U-Flyte
U-Flyte is a strategic research partnership, coordinated by Maynooth University and funded by SFI, together with Industry collaborators including; Airbus, Irelandia Aviation and INTEL.
The global €multi-billion Drone industry is expanding and these aerial robots are employed for an increasing array of automated airborne tasks including; mapping, surveying, news-gathering, specialist services, search & rescue, air-taxi and logistics.
Research
U-Flyte intends tackling the current global bottleneck impeding the wider development of drone operation and roll-out of commercial services.
The core R&D work-plan is based around a series of inter-connected work-packages that deal with investigating, building and testing Unmanned Aircraft Systems (UAS) - U-Traffic Management (UTM), underpinned by a 3D drone airspace model (U-Space).
Research in downstream application services includes investigating rapid, wide area swarm mapping configurations, object detection & tracking and optimised logistical modelling
The aim of U-Flyte is to tackle the current global log-jam impeding the wider development of drone operation and the roll-out of commercial services by providing the necessary research, data and case studies to guide agencies and industry in allowing drones to safely fly further and higher than the current limits.
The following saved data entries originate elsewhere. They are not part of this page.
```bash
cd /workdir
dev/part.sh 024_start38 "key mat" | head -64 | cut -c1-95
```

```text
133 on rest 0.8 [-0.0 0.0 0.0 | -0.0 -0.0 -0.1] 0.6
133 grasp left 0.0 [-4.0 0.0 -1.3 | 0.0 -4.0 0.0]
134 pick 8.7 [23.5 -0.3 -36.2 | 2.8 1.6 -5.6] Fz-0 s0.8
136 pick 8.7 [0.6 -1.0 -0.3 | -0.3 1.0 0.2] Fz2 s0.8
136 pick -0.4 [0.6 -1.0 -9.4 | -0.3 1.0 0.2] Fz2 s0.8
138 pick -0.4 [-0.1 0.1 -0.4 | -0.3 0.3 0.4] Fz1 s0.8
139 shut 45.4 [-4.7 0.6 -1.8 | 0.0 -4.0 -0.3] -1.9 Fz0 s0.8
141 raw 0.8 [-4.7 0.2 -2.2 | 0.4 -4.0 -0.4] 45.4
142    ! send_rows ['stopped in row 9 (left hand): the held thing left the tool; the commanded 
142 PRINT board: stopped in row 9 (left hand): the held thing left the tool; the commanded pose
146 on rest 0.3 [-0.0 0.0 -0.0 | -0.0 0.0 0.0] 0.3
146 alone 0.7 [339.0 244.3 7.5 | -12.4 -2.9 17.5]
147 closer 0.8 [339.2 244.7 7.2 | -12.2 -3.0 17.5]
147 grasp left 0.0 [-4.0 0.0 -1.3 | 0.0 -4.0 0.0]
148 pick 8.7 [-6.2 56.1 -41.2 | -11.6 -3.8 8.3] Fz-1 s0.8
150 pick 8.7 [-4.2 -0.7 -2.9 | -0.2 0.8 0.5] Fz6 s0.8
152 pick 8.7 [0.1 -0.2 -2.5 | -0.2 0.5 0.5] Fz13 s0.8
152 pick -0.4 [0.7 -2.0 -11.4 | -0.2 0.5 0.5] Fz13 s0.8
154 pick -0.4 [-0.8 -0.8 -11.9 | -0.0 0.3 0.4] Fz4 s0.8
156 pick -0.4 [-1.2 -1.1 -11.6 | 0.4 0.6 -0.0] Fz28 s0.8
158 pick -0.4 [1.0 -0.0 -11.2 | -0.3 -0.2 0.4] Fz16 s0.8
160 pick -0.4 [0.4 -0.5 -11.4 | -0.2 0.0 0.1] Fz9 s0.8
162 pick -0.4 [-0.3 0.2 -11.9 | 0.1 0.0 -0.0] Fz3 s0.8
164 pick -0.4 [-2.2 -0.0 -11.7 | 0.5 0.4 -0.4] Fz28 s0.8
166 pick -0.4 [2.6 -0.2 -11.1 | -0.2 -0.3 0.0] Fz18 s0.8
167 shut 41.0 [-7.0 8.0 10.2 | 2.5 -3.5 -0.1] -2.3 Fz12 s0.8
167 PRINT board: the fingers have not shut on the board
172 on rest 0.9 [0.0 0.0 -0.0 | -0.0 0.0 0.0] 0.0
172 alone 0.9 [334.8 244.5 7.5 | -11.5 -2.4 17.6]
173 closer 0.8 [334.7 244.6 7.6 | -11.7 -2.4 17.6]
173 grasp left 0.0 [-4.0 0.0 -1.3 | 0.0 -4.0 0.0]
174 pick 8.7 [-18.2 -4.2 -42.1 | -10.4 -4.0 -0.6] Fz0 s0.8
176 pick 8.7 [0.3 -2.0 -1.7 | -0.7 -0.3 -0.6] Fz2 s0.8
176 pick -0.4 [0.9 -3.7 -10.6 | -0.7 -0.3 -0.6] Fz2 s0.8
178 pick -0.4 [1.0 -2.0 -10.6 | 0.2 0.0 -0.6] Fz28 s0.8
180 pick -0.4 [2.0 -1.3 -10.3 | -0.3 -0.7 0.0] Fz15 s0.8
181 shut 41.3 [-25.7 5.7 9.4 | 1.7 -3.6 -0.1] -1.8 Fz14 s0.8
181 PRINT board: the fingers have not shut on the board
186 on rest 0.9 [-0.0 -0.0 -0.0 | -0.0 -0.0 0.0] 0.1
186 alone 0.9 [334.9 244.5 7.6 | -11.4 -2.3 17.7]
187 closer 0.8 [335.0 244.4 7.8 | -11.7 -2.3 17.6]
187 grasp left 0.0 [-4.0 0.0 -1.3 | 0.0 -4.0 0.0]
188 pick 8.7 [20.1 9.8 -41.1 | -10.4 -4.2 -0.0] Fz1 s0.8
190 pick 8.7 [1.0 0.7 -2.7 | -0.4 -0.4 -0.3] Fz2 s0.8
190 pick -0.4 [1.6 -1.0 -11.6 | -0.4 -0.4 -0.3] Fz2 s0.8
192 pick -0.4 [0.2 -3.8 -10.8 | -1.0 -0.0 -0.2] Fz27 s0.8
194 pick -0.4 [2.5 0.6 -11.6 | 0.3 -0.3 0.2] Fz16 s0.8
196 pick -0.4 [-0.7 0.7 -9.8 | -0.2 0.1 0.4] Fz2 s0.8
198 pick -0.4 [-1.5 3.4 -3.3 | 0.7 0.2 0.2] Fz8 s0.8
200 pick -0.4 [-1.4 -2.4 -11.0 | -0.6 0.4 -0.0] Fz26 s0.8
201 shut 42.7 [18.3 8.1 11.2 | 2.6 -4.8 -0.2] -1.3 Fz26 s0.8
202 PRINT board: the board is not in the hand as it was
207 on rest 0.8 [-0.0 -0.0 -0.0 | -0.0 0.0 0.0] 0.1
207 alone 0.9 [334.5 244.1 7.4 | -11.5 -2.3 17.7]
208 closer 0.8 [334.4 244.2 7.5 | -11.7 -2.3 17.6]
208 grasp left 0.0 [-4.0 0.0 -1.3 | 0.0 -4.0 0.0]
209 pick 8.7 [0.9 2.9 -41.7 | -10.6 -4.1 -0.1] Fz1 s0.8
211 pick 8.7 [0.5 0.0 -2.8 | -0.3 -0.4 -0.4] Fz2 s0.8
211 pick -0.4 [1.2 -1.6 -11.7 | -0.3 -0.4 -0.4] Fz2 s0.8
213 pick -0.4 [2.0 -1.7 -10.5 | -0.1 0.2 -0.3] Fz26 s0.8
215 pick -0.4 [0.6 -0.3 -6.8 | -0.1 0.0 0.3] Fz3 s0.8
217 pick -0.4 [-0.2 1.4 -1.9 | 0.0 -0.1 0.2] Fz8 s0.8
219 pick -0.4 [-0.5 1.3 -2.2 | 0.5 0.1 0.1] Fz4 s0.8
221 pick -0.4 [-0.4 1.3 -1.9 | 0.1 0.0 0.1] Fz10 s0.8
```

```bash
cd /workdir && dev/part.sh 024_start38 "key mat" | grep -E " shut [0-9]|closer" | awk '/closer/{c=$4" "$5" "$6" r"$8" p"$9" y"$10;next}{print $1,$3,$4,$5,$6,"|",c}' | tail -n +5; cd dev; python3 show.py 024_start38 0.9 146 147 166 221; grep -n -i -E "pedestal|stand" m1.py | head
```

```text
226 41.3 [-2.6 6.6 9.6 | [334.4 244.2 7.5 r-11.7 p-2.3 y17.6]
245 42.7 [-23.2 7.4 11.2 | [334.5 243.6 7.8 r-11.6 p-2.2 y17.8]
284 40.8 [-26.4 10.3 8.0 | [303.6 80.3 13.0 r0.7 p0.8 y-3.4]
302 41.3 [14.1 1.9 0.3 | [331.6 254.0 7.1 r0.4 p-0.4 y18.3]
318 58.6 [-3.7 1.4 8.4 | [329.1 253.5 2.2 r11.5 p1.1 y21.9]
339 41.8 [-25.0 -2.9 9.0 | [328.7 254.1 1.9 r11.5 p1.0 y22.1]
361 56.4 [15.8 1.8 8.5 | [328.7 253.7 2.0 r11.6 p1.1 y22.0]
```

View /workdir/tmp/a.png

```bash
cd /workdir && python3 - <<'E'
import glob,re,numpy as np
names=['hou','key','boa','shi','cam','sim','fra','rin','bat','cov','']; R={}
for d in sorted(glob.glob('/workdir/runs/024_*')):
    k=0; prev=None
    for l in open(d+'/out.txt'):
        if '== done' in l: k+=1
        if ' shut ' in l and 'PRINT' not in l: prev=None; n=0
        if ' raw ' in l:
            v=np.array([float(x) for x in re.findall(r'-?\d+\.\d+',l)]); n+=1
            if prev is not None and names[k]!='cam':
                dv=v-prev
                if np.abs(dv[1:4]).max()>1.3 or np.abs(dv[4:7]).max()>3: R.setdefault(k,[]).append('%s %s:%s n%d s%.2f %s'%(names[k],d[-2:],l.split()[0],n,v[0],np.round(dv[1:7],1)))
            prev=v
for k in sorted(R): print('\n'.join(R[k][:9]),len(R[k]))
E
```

The programme will see researchers recreate flying environments for drones as digital models, taking into account a wide range of factors like air traffic, buildings and electricity lines, and then testing them in the real world at Waterford Airport and other selected locations around Ireland.
Waterford Airport was chosen as the ideal main testing location for U-Flyte because the facility possesses its own controlled airspace with a manned air-traffic control tower, providing U-Flyte researchers with a real-world, yet highly secure and safe flight test environment. The airport location also provides easy access to the coastline and offshore areas, allowing researchers to test higher performance drones for marine applications, such as ocean data collection and search and rescue.